Cuplikan Novel Field of Gold Bab 335

oleh -13 views

ZETIZEN RADAR CIREBON – Halo sobat! Kali ini kami membawakan cuplikan dari novel China berjudul Field of Gold atau ladang emas, yuk simak. Kini kita akan mengintip bab 335. (Nd)

Cuplikan Novel Field of Gold Bab 335

Yu Xiaocao mengungkapkan ekspresi ngeri di wajahnya, ‘Mungkinkah semua wanita bangsawan di ibukota tampak cerah dan rapi di permukaan, tetapi sebenarnya ceroboh di bawah fasad itu? Apakah mereka tidak mandi atau menyikat gigi? ‘

Zhu Junyang mencondongkan tubuh ke depan dan membenturkan kepalanya yang ada di luar jendela kereta. Rasa frustrasi yang terpendam dalam hatinya menghilang sedikit ketika dia dengan sedih berkata, “Apa yang kamu pikirkan! Ketika saya mengatakan bersih, saya tidak bermaksud di luar. Aku berarti hati mereka; Hati mereka harus murni dan mereka harus memiliki temperamen yang baik! ”

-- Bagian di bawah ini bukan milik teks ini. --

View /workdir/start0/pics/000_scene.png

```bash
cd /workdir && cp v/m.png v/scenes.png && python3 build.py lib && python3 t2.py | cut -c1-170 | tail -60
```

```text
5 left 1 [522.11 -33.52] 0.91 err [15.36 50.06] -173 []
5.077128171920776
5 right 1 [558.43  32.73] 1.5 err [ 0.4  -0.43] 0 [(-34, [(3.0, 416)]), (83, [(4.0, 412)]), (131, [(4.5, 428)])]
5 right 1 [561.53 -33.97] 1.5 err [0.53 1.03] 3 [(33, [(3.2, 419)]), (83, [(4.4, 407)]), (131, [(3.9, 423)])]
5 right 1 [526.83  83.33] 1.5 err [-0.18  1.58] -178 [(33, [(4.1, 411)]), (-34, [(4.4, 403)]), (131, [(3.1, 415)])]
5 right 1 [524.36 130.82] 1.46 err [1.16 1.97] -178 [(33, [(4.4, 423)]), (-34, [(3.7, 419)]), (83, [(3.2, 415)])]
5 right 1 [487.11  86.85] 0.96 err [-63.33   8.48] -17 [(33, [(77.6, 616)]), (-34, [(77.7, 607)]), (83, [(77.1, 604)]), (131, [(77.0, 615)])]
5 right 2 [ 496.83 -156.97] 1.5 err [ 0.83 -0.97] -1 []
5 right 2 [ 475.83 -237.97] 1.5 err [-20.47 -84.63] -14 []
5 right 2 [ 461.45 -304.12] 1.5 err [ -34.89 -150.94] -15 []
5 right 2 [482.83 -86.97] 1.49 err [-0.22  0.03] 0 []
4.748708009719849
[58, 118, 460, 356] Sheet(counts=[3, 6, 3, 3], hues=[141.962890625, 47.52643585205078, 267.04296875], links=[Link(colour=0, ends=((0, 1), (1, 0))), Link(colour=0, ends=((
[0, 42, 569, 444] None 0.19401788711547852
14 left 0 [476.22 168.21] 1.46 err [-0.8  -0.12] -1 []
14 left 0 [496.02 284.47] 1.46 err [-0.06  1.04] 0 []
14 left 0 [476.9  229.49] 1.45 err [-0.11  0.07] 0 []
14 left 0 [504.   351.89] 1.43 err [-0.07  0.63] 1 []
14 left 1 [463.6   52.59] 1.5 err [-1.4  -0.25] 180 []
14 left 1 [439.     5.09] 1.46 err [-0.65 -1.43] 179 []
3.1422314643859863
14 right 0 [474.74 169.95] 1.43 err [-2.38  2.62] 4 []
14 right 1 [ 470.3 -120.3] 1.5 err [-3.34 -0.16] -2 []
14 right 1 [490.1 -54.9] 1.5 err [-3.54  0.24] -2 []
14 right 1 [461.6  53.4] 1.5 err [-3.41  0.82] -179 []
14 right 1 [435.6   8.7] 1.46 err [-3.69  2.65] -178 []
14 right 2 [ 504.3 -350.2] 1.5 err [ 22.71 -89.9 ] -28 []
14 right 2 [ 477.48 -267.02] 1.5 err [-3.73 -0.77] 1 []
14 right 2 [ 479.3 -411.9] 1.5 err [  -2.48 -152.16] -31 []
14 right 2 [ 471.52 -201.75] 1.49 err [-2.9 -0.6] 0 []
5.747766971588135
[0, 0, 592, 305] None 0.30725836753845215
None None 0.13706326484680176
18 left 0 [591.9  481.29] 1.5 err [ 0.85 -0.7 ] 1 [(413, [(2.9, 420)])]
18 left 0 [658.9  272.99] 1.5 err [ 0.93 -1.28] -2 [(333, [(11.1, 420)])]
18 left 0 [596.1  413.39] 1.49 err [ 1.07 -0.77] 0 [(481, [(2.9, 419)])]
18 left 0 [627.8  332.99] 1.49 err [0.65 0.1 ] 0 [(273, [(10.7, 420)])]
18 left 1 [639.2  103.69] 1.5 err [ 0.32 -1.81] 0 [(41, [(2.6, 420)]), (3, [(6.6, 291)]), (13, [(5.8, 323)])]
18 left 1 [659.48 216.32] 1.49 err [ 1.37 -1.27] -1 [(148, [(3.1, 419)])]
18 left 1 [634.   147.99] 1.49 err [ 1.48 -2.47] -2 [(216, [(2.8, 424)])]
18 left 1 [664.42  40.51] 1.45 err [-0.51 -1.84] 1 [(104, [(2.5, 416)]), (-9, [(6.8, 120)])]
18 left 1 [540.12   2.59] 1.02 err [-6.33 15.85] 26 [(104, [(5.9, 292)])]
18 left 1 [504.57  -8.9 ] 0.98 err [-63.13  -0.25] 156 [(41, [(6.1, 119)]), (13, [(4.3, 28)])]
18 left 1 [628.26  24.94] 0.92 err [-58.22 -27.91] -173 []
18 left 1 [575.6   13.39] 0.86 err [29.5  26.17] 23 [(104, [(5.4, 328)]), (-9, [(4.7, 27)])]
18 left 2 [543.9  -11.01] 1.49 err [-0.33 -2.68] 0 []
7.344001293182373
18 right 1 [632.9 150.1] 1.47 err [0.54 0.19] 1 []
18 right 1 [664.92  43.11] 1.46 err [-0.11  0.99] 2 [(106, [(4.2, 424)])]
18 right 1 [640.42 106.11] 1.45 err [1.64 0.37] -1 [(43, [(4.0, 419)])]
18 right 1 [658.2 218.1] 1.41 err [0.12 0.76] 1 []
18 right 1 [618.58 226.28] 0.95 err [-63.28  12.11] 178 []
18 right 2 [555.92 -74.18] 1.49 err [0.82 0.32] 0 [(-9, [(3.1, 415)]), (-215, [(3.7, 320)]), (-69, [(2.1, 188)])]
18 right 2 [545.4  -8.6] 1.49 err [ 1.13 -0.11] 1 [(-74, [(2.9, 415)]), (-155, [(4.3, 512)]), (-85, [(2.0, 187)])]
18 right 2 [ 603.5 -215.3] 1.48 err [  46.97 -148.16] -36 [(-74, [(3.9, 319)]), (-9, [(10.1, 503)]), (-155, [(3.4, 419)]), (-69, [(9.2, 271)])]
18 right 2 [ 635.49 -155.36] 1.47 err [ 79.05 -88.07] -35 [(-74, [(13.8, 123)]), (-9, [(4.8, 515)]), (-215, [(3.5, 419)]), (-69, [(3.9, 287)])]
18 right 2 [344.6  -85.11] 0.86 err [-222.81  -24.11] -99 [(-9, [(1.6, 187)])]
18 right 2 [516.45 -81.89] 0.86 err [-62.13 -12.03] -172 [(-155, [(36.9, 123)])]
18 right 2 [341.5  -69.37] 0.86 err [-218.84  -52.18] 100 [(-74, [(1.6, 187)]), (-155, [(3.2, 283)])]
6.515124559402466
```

“Oh … kamu juga memperhatikan bahwa niatnya terhadap kamu tidak murni? Tapi itu tidak mengejutkan mengingat Anda tampan dan memiliki masa depan yang sangat menjanjikan. Jadi sangat normal bagimu untuk menarik perhatian para gadis muda, oke? ” Yu Xiaocao menjelaskan kepadanya.

Zhu Junyang sedikit mengernyit dan berkata, “Tapi. . . setiap kali seseorang dengan motif tersembunyi mendekati saya, saya merasa mudah tersinggung dan tidak bisa mengendalikan diri. Saya ingin mencubit tenggorokannya dan mengusirnya. Apa yang harus saya lakukan?”

Yu Xiaocao mengedipkan matanya yang besar dan tiba-tiba tampak terkejut. Dia ragu-ragu untuk waktu yang lama sebelum dia berbisik, “Pangeran Kerajaan Muda, apakah kamu hanya seperti ini terhadap wanita? Bagaimana dengan pria? Jika seorang remaja yang tampan mendekati Anda, apakah Anda juga akan mudah marah dan ingin membunuhnya? “

“Saya lakukan! Selama orang-orang dengan motif tersembunyi berada dalam tiga langkah dari saya, saya bisa mendeteksinya. Karena mereka juga laki-laki, aku tidak perlu mempertimbangkan terlalu banyak dan membuangnya !! ” Zhu Junyang mendongak dengan dagunya menunjuk ke langit dengan ekspresi bangga di wajahnya.

Tinggalkan Balasan

Alamat email Anda tidak akan dipublikasikan. Ruas yang wajib ditandai *

No More Posts Available.

No more pages to load.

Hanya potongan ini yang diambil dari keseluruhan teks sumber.